Debut novelist Moody found an account written by Matilda “Tillie” Pierce—a teenager who lived in Gettysburg, Pennsylvania, when the famous Civil War battle changed the good citizens’ lives forever—and ran with it. In this novel, Tillie comes from a good, God-fearing, staunchly abolitionist family, and she, her parents, her sister, Maggie, and a butcher’s apprentice named Sam live together; her two brothers, James and William, have gone off to war. First ragtag Confederates, bent on terror and pillage, come to town; then the Union cavalry rides to the rescue, followed by the infantry, who are met by a full complement of Confederates.
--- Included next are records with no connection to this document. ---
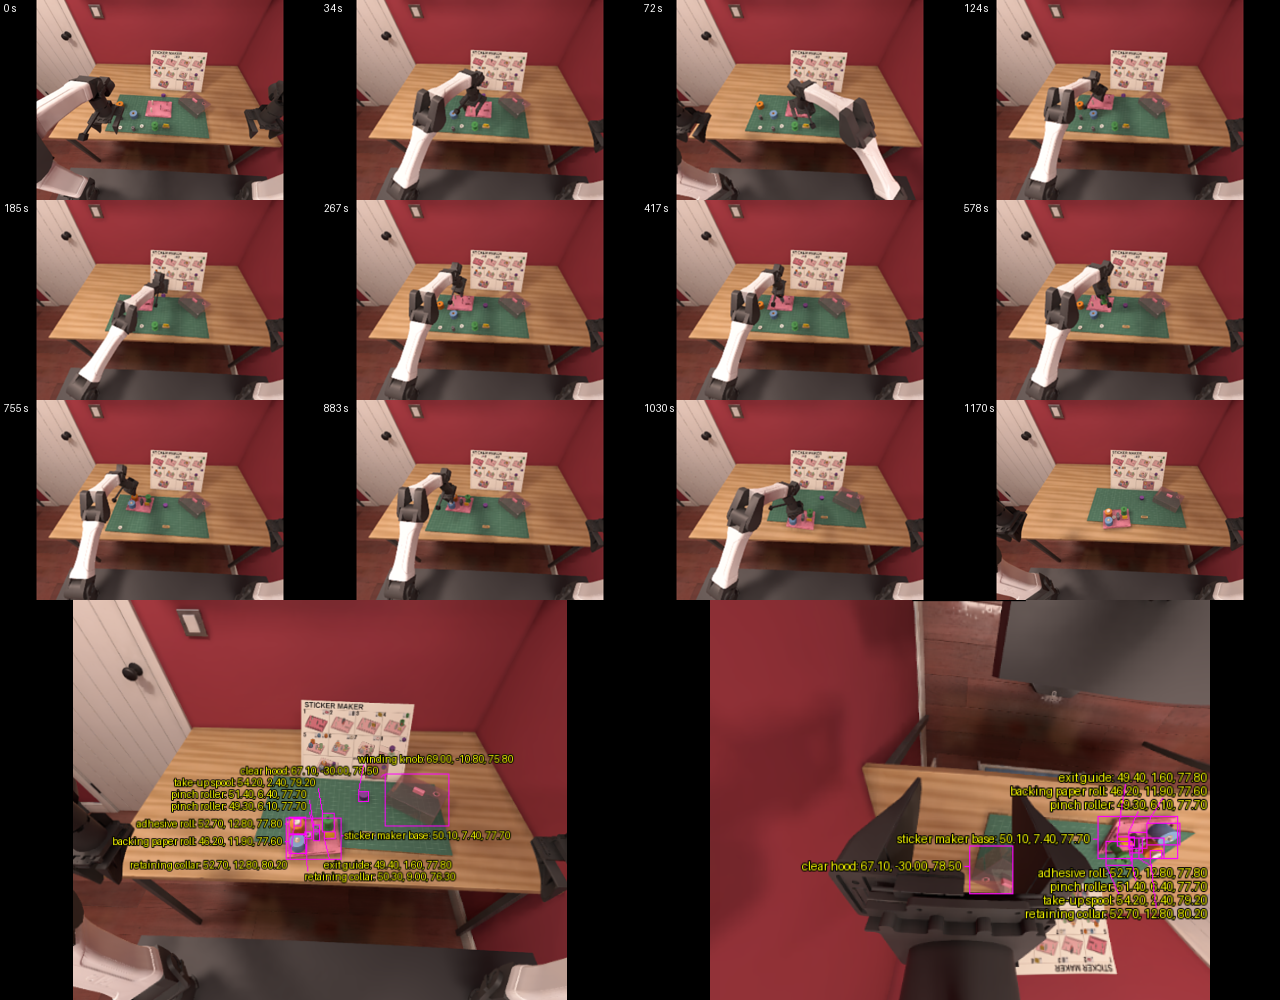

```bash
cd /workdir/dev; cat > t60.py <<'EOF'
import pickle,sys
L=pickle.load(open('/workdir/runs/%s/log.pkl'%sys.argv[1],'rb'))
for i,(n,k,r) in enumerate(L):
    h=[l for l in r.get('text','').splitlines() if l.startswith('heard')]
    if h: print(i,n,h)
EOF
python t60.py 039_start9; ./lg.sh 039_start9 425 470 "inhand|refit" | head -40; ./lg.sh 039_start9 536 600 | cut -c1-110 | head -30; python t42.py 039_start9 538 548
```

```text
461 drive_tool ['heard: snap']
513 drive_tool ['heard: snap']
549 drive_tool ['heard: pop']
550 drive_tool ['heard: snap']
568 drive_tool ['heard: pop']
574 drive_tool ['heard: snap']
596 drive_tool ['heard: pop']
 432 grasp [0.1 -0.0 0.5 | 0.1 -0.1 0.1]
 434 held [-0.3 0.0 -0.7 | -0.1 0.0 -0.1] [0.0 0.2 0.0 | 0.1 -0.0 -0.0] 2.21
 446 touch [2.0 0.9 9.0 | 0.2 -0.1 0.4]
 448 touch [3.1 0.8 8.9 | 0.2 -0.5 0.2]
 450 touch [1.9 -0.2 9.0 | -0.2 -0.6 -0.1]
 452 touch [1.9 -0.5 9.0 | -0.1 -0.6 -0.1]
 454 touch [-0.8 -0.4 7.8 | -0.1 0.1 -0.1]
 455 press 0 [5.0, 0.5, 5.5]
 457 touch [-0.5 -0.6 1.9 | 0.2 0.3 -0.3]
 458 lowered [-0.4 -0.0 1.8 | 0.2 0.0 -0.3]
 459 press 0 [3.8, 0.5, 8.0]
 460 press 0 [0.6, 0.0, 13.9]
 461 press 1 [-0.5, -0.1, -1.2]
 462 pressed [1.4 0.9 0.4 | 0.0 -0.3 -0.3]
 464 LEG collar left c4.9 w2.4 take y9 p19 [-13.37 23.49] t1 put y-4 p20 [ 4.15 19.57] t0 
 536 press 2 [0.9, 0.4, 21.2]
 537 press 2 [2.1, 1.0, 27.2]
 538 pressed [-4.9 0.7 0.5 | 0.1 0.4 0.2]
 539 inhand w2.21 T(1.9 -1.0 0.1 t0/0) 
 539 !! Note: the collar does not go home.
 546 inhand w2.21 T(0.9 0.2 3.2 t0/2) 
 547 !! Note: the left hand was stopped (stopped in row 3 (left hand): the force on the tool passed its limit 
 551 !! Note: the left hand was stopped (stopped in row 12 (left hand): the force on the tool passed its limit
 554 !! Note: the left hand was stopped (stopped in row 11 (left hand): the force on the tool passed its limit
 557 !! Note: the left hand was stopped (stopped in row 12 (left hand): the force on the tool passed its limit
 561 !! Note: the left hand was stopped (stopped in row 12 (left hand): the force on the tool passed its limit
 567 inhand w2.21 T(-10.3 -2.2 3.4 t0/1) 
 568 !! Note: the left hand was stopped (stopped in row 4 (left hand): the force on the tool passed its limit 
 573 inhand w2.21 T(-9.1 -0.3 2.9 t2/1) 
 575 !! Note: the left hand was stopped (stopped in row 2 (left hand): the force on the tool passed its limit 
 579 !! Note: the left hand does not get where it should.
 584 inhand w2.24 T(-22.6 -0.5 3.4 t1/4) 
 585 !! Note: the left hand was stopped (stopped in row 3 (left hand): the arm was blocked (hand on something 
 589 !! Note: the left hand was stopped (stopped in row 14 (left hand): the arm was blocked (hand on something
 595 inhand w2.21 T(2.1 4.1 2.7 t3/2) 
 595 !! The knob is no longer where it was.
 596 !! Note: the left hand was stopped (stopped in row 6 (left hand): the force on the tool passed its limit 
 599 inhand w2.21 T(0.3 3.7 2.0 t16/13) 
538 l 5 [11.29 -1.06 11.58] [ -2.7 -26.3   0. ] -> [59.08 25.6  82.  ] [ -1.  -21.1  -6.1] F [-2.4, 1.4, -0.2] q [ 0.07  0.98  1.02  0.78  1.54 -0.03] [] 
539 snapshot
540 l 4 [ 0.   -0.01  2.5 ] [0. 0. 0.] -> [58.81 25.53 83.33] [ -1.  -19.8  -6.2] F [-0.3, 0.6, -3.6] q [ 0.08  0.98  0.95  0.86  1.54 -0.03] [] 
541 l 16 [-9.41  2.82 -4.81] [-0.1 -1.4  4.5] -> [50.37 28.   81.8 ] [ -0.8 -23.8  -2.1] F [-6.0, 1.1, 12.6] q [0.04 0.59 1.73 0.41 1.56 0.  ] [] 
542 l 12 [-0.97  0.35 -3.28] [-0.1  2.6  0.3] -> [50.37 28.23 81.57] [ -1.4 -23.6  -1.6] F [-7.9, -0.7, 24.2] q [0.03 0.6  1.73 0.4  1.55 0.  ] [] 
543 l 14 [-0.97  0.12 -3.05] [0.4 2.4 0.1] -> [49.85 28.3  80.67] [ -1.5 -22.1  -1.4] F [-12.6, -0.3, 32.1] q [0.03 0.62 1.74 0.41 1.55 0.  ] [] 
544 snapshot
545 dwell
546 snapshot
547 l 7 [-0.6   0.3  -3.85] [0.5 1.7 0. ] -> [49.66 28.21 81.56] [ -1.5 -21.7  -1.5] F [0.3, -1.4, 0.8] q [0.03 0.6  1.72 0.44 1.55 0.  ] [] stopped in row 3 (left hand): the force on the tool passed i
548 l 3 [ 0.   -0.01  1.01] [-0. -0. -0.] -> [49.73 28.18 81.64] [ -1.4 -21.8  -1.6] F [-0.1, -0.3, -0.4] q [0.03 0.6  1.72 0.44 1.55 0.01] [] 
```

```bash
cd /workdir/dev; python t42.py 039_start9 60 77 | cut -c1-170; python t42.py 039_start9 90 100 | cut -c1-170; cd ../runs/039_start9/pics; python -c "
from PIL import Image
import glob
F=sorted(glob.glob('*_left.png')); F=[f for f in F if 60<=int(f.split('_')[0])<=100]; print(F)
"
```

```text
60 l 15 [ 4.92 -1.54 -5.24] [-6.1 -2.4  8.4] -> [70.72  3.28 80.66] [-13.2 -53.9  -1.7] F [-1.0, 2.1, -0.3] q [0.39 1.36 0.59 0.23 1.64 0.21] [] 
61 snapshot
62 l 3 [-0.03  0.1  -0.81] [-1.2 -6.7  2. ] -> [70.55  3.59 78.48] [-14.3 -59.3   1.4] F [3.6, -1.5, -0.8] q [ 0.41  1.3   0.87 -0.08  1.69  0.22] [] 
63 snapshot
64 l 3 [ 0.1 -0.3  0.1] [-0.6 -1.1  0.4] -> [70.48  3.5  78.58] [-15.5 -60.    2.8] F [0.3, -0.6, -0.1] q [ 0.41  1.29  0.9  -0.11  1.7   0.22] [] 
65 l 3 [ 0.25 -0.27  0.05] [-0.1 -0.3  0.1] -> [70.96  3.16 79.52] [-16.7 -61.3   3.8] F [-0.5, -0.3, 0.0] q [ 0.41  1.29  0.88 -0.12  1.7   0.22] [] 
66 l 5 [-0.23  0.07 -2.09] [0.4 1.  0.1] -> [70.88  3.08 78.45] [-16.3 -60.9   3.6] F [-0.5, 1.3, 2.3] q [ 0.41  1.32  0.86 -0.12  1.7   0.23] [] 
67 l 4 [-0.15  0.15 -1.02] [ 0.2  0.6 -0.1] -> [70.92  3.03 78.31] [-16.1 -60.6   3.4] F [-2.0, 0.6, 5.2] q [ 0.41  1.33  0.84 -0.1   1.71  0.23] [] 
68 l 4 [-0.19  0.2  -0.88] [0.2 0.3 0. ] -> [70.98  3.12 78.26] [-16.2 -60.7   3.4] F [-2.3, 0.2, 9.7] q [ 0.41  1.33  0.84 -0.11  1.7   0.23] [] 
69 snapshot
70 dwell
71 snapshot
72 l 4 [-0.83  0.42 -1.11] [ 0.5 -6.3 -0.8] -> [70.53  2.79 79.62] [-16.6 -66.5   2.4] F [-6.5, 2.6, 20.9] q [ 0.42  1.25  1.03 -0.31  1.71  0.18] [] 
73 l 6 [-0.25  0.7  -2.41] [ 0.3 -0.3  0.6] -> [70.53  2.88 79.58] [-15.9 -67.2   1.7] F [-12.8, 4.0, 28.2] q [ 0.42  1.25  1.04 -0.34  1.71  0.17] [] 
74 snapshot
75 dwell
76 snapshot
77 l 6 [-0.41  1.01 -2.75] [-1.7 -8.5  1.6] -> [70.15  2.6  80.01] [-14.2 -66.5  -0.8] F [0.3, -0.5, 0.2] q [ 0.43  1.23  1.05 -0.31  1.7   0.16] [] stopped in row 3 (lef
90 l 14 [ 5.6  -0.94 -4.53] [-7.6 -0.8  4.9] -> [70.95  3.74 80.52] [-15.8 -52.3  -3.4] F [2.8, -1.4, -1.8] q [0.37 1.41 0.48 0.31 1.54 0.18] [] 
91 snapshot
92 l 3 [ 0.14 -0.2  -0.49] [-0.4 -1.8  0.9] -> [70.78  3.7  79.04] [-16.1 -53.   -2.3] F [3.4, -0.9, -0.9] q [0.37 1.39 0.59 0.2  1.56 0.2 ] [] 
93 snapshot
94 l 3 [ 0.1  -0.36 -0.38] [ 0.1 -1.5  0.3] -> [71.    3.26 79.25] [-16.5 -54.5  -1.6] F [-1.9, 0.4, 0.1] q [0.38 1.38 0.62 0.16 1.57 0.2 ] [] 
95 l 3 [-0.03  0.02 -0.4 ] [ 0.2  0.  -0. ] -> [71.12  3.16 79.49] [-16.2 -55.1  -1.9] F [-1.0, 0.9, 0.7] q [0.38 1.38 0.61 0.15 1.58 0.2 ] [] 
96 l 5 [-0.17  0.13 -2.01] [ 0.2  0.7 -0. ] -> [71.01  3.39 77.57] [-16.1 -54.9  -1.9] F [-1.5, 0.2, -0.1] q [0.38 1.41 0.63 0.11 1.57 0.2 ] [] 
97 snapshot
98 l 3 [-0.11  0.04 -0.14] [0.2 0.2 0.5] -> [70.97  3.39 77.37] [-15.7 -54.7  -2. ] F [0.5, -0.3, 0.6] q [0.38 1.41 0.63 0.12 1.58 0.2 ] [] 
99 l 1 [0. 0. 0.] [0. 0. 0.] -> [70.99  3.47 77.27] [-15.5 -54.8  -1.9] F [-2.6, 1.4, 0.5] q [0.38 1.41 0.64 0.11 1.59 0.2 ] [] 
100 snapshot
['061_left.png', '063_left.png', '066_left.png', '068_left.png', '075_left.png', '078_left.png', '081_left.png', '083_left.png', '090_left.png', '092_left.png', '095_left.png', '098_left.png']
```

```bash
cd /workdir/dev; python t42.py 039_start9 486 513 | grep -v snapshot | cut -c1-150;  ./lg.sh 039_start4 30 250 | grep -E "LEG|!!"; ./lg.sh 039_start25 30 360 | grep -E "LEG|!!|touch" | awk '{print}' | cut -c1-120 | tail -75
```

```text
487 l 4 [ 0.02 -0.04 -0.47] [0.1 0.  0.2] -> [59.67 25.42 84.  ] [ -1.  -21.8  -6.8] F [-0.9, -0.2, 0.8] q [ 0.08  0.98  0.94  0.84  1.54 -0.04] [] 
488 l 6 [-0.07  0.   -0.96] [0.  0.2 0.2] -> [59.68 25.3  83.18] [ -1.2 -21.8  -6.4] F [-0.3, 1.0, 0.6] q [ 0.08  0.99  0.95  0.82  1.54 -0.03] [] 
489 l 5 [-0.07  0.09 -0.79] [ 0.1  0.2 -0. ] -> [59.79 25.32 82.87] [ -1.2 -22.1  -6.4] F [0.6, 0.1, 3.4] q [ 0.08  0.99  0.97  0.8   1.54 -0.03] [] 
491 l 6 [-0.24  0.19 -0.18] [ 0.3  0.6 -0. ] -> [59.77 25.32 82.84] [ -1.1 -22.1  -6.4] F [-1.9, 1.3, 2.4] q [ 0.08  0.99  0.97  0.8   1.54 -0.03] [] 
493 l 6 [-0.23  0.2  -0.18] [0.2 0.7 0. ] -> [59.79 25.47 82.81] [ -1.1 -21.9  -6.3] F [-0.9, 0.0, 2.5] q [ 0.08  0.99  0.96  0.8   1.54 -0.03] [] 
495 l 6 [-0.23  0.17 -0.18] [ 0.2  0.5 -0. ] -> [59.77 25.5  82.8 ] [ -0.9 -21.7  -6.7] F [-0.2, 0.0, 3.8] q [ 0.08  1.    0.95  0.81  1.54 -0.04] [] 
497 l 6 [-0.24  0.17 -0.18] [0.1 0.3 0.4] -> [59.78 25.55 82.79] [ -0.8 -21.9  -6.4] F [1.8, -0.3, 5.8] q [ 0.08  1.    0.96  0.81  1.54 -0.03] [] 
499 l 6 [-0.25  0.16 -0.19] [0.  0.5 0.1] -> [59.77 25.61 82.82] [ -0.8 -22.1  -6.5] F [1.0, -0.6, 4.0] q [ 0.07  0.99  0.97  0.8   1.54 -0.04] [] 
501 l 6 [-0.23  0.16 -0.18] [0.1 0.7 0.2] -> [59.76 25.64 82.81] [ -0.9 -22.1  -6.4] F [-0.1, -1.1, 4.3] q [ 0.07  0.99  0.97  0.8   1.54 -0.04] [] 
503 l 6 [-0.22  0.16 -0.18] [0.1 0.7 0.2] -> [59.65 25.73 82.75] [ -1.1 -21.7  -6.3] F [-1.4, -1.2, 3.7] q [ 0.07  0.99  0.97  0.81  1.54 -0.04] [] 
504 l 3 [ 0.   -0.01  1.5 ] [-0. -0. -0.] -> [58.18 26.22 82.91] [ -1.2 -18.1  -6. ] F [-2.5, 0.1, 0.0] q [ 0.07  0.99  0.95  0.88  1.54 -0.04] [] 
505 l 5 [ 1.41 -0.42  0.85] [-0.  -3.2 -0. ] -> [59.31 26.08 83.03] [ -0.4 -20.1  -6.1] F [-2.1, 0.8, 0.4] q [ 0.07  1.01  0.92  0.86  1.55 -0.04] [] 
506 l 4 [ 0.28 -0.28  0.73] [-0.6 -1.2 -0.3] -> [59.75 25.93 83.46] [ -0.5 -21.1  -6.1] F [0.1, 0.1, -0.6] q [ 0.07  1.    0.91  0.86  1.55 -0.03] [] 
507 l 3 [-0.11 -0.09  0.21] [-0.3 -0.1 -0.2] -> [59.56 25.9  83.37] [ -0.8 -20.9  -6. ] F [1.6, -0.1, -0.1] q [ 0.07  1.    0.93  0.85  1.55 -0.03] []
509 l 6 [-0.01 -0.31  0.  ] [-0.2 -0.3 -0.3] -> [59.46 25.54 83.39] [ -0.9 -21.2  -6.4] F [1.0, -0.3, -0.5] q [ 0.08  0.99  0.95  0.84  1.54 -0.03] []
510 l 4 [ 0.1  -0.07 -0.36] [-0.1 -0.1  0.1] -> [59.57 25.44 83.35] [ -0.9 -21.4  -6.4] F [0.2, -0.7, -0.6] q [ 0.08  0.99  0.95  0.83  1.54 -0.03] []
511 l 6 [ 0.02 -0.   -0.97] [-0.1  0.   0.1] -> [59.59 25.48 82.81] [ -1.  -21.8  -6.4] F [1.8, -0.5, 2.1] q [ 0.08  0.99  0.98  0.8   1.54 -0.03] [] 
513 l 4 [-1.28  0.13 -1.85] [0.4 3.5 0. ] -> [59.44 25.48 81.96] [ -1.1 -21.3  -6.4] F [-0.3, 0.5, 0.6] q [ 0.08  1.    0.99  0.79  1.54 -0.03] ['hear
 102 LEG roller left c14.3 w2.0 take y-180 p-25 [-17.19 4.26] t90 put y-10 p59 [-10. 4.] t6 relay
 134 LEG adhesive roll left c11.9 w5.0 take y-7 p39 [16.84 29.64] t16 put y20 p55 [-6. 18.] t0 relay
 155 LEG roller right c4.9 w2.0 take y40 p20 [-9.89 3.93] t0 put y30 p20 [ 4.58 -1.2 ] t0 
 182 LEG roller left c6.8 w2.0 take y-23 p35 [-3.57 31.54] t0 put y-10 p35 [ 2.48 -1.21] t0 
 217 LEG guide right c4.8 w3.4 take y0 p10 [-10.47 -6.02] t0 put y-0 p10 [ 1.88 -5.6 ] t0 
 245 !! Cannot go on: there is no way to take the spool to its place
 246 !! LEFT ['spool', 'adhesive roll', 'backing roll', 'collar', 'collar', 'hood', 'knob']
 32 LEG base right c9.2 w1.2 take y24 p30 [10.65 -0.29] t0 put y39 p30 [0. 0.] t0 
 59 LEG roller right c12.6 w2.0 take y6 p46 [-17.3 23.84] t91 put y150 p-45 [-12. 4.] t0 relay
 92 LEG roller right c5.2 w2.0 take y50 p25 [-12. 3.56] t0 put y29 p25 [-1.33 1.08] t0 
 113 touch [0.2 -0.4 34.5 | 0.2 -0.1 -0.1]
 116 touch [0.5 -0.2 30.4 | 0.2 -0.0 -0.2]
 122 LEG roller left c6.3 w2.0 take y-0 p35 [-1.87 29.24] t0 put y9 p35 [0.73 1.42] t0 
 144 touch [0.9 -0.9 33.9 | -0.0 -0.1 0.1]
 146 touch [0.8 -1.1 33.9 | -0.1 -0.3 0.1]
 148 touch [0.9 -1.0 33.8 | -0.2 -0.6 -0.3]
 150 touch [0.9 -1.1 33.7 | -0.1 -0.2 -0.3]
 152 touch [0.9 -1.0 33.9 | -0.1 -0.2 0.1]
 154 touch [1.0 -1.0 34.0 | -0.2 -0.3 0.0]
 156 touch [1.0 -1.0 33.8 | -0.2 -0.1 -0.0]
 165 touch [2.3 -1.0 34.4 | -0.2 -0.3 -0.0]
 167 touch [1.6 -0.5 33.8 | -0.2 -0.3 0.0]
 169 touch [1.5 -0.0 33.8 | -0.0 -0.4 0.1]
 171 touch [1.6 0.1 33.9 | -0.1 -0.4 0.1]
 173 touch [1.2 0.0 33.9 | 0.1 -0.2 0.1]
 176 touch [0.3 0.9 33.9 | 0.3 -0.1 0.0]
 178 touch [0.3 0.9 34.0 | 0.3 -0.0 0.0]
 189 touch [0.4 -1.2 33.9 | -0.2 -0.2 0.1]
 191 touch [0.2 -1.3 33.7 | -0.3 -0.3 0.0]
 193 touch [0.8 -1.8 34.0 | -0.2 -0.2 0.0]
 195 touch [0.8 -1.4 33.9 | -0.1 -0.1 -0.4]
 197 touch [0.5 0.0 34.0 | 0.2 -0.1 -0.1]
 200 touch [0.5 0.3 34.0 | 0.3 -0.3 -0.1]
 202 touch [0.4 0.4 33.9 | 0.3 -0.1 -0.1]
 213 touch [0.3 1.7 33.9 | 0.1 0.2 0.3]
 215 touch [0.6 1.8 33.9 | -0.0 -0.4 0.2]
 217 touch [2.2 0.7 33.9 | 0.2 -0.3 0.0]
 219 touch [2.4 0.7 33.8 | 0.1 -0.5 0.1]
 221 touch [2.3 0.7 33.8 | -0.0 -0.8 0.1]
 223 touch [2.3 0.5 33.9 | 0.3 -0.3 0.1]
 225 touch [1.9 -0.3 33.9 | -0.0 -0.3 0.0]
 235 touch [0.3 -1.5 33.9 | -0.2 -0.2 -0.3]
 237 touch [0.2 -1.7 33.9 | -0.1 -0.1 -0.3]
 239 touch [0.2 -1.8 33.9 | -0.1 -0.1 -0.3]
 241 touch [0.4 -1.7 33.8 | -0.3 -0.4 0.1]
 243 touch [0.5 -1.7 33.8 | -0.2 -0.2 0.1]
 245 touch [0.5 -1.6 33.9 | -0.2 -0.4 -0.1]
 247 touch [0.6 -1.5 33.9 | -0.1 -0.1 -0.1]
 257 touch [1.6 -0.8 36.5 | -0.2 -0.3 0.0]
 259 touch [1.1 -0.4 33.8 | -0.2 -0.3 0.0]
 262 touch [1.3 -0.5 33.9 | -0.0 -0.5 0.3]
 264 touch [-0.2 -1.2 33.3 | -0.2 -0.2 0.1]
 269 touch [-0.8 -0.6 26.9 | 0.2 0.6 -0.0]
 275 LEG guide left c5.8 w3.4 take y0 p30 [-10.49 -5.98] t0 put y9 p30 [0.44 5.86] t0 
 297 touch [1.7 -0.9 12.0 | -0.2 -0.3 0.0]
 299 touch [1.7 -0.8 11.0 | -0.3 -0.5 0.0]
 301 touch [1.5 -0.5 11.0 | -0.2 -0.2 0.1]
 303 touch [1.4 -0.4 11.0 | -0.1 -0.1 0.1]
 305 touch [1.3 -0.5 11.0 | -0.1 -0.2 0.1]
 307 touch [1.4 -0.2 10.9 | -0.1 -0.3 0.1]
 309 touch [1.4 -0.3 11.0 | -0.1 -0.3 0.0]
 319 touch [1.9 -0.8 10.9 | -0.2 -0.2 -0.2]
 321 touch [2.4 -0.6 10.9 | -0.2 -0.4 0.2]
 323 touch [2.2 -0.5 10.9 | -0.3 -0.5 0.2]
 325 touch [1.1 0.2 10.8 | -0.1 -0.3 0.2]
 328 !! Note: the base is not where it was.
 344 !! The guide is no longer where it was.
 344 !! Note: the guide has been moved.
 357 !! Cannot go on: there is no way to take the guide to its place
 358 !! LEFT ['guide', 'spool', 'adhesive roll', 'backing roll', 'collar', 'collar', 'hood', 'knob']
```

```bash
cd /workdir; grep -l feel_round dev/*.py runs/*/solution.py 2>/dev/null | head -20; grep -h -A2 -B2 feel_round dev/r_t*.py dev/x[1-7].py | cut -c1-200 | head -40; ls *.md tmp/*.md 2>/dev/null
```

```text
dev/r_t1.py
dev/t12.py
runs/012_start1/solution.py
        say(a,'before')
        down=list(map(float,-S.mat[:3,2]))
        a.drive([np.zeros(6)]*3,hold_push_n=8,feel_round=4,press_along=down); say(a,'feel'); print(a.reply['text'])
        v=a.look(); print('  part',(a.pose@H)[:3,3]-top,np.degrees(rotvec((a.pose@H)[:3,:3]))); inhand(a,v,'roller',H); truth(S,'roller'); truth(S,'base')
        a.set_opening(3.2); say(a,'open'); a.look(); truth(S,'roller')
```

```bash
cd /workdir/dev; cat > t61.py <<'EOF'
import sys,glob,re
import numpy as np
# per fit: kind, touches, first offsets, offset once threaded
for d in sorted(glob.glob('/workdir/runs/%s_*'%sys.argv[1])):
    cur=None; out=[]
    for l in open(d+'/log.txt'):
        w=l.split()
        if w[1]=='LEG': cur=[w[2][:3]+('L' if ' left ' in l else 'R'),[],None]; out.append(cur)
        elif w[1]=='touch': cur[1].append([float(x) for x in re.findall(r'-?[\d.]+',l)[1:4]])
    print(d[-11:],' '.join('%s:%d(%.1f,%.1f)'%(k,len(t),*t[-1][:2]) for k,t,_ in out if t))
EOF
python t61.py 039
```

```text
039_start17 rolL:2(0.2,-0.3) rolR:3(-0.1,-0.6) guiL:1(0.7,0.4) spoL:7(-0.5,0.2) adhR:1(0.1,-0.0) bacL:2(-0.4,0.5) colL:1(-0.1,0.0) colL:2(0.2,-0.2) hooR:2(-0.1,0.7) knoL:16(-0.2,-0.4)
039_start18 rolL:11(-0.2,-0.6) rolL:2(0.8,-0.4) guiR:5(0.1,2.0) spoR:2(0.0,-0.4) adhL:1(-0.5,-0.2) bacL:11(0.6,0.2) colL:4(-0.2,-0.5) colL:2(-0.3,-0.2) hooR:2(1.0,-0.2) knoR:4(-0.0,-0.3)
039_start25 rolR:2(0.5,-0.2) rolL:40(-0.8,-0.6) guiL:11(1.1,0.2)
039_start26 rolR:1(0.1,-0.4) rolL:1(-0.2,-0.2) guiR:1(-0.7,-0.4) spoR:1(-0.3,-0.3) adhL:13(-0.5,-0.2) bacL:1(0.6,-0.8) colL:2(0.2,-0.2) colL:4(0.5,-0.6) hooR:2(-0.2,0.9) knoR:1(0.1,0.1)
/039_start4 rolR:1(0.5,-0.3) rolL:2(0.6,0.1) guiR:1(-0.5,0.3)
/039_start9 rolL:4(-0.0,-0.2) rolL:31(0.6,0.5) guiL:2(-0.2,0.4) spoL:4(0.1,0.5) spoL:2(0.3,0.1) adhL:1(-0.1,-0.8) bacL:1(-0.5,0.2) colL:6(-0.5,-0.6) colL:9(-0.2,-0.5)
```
Then comes the full panoply of the three awful days of the Battle of Gettysburg (July 1-3, 1863), the bloodiest clash of the war. When Gettysburg first seems threatened, Tillie goes with a neighbor and her daughters to Jacob Weikert’s farm outside town, which is thought to be safer. But then Yankees commandeer the place, turning it into a field hospital. Here Tillie distinguishes herself, as she’s pressed into service as a nurse, even assisting with amputations. However, Weikert’s farm has been effectively destroyed by Union soldiers, and he doesn’t take it kindly. There’s as much turmoil within Tillie as without; specifically, she wonders how the God she’s been taught to worship could allow this carnage. Moody knows the value of detail and pacing and knows how to set a scene and build drama, as when Weikert is challenged to give up a pump handle that he hid out of spite or when his daughter returns home to find her furniture out in the street as part of a barricade. Details such as military maneuvers, weapons, and medical treatments appear to be historically accurate, as do the language, attitudes, and mores of townspeople in 19th-century America. Although this novel will appeal to adults as well, it’s sure to grab teenagers’ imaginations and teach them not just facts, but greater truths.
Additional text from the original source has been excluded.